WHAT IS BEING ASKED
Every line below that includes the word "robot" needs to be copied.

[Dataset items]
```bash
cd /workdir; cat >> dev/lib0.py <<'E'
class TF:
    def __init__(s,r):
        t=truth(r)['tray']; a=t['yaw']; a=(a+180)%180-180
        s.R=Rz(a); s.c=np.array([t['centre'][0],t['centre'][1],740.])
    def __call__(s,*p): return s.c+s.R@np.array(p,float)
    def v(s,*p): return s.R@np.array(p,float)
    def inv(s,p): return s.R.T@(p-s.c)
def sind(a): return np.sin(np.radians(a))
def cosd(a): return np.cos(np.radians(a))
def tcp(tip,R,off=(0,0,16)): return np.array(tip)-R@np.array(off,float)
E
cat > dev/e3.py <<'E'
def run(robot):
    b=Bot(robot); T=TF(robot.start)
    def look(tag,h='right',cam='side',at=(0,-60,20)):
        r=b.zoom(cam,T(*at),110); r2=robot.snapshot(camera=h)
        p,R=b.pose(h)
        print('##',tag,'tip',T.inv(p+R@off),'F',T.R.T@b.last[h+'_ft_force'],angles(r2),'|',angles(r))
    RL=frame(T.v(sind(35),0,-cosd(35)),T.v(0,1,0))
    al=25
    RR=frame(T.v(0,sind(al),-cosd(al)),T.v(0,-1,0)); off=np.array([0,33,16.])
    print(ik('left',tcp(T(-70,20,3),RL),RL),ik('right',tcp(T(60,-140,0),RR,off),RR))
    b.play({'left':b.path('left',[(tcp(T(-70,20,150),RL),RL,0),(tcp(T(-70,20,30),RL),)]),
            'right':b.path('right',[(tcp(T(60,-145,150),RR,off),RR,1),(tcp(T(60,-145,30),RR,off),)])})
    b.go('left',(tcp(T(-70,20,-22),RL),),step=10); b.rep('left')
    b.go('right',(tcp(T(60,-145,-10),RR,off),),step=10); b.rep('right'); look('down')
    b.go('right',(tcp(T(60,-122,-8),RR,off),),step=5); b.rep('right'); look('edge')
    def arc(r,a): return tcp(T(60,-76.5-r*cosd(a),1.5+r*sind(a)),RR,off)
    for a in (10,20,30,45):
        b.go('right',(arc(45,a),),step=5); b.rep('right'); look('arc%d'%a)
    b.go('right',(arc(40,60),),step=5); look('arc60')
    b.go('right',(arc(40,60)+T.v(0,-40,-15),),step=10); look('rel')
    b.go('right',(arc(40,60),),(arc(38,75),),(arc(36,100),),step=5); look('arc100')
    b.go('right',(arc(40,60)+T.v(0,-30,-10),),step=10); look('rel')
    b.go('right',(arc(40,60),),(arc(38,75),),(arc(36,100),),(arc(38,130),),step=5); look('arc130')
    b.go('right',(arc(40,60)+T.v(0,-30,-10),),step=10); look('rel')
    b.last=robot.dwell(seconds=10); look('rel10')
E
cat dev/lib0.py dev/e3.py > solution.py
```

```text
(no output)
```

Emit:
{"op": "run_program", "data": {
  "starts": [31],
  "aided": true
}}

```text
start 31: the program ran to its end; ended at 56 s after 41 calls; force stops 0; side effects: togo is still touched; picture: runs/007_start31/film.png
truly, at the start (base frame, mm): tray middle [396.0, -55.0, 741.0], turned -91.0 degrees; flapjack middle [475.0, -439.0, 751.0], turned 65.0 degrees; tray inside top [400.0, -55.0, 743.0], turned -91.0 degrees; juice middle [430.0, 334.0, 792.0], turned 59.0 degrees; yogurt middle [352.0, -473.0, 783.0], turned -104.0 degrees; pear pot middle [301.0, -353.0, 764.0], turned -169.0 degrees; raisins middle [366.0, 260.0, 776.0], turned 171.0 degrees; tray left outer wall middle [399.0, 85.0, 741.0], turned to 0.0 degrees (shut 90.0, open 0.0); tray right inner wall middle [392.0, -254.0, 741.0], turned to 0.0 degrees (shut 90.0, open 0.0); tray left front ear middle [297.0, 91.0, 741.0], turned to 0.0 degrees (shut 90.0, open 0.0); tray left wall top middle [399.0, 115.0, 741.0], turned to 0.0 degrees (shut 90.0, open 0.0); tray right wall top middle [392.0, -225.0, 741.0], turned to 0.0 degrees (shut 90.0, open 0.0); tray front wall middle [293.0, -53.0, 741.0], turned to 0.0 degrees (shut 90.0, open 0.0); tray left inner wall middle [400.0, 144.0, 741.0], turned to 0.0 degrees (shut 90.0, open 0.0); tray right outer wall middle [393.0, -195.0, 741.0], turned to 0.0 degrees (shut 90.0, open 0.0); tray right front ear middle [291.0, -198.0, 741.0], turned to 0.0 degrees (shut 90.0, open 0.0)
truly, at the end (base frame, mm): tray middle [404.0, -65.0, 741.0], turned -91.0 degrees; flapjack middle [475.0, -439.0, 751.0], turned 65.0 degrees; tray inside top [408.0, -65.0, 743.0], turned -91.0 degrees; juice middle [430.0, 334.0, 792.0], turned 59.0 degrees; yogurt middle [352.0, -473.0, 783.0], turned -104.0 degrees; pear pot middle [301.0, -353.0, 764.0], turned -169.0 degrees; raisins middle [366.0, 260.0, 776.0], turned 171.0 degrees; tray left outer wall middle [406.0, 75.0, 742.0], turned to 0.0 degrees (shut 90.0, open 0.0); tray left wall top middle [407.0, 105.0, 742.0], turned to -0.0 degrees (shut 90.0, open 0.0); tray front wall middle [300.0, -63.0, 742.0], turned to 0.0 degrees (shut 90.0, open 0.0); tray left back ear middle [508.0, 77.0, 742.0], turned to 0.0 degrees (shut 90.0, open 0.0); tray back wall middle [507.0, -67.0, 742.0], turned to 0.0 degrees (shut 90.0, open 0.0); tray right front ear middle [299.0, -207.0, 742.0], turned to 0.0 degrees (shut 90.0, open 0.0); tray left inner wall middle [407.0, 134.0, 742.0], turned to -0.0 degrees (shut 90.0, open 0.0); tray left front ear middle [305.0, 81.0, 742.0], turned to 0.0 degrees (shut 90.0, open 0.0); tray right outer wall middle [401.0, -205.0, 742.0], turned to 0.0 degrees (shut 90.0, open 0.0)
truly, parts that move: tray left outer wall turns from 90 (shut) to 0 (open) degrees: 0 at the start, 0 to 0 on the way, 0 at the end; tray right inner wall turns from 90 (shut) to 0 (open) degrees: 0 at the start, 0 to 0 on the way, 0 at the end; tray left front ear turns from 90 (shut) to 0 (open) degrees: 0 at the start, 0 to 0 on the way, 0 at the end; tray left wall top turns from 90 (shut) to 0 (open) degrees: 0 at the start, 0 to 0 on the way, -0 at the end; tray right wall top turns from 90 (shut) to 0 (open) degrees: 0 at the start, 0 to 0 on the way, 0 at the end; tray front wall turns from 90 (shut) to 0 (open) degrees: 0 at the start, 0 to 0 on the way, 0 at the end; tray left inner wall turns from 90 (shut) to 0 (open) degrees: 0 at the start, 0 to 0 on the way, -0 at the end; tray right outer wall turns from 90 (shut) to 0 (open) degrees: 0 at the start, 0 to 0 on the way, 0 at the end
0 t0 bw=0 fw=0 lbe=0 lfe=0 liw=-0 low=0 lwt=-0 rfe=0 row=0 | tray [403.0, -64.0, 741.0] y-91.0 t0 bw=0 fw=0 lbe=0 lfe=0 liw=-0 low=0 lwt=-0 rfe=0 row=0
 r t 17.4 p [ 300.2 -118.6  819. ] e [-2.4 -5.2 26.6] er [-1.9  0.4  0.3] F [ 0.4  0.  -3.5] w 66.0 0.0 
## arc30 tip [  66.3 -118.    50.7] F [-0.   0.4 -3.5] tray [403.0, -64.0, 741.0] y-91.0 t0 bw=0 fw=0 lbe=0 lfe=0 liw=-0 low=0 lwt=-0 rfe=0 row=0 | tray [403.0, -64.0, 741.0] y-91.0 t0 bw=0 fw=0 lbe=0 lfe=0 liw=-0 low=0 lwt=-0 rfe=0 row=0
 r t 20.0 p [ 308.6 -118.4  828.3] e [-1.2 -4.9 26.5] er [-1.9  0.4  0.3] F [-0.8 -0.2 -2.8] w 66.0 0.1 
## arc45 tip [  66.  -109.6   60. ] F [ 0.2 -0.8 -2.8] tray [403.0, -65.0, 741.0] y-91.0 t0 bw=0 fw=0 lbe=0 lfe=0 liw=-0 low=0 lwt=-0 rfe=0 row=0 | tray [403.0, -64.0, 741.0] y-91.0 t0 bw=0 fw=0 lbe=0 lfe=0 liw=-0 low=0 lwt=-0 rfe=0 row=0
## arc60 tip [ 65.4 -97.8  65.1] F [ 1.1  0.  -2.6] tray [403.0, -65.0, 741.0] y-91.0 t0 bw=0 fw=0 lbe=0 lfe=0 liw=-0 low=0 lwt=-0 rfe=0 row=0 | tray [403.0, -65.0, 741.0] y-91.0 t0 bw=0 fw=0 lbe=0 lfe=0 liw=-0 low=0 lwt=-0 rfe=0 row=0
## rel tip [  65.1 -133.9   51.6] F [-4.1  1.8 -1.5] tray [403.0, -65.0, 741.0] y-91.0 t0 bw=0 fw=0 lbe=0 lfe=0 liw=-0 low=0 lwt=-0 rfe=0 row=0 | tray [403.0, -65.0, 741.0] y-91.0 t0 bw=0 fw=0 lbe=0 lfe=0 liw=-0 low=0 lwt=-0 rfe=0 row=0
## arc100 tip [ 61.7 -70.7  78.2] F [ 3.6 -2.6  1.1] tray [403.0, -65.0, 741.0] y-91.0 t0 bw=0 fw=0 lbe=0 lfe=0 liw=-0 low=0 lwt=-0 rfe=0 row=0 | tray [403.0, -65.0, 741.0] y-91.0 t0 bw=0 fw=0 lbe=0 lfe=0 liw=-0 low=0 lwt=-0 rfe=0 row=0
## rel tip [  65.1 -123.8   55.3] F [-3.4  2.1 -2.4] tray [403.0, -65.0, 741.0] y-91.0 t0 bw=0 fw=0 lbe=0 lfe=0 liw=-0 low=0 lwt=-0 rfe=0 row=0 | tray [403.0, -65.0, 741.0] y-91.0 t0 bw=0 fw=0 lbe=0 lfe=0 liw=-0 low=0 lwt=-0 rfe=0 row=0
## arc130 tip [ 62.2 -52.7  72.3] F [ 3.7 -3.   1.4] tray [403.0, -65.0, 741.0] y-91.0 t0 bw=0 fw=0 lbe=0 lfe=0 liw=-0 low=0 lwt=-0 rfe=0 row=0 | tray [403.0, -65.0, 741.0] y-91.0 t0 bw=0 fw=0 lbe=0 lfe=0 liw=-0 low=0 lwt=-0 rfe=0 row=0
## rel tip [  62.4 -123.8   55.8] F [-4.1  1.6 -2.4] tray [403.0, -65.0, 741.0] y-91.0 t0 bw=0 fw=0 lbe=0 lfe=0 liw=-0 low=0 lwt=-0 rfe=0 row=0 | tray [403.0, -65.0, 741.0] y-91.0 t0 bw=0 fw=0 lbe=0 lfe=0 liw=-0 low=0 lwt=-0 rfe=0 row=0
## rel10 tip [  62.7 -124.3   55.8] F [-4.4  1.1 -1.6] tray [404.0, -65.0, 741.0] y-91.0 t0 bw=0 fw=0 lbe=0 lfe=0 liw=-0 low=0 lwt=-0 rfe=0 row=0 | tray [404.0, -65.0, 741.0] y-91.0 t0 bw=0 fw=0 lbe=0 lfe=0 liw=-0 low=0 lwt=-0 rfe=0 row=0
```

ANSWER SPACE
def run(robot):
    b=Bot(robot); T=TF(robot.start)
        r=b.zoom(cam,T(*at),110); r2=robot.snapshot(camera=h)
    b.last=robot.dwell(seconds=10); look('rel10')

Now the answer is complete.